It’s hard to believe this blog has another year under its belt!
I marked the first anniversary with this pair of posts: “1 Year of Bullfish Hole” and, for paid subscribers, “What is A Bullfish Hole, Anyway?”
For this year’s anniversary, I’ve gifted all paid subscribers a 1-month extension on your subscription. If you’re not already a paid subscriber, take advantage of this Special anniversary sale: Click here to subscribe for 30 percent off! (Expires June 25)
A sincere thank-you to all my subscribers, especially those of you willing to part with your money! Let me know in the comments if you have any suggestions or feedback.
Content Overview
For new readers: I’m a homeschooling father of two, professor in a department of sociology and anthropology, and gardener on a couple hilly West Virginia acres. Though I hope it continues to grow, Bullfish Hole is currently more of a hobby than a side-hustle. My posting cadence is about three long posts per month, slowing down during holiday and university exam times, and faster when life is less busy.
Most posts so far fall into four series: There’s a monthly links roundup (most recent here), posts summarizing and discussing books (most recent here), posts on how social scientists explain human behavior (most recent here), and posts on aspects of moral culture (most recent here). And there’s some podcast series as well.
I also do the occasional one-off post — sometimes on sociological ideas (“The Ronin Effect”), only rarely on current events (“Israel and Gaza”). Sadly, I recently had two posts to mark the passing of sociologist Donald Black: One by myself and one by my friend Bradley Campbell. This year I also experimented by sharing two short stories: “Giant Monkeys Eat Children” (literary, Bukowski-influenced) and “The Conversion of Paul Kaufman” (comedy, Pratchett-influenced).
There’s now a substantial archive of material.
Year 2 Hits
My Books posts still do the best numbers, both in terms of views and garnering subscribers. I guess this is fitting given that my profile bio is “I read things and write about them.”
By far the most popular post of the last year was on Richard Hanania’s Origins of Woke: Civil Rights Law, Corporate America, and the Triumph of Identity Politics.

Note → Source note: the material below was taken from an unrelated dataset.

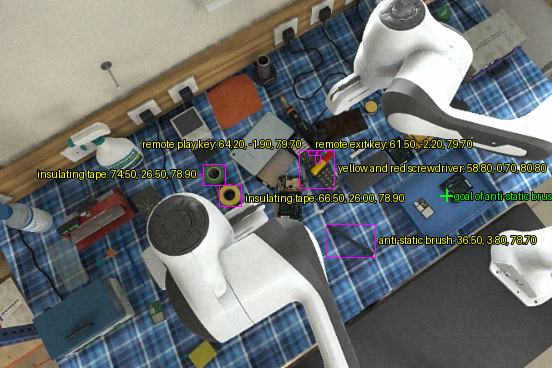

Anything on wokeness or other culture war topics tends to get more attention and subscribers. And I think I’ve shed some customers who joined up expecting more about victimhood culture. Were I smarter, I’d write more about that sort of thing. But I don’t think I can do that without devolving into a pundit having hot-takes, which I just don’t have the temperament for.
Also, much of my content is shaped by what I’m reading for my day job. This year, my job involved prepping an honors course on collective violence in American history. My posts on collective violence have been hit or miss, but one of the hits was my second most popular of the year: On William Tuttle’s Race Riot: Chicago in the Red Summer of 1919.
Similarly, third place goes to my two-part account of Bryan Burroughs’s Days of Rage: America’s Radical Underground, the FBI, and the Forgotten Age of Revolutionary Violence.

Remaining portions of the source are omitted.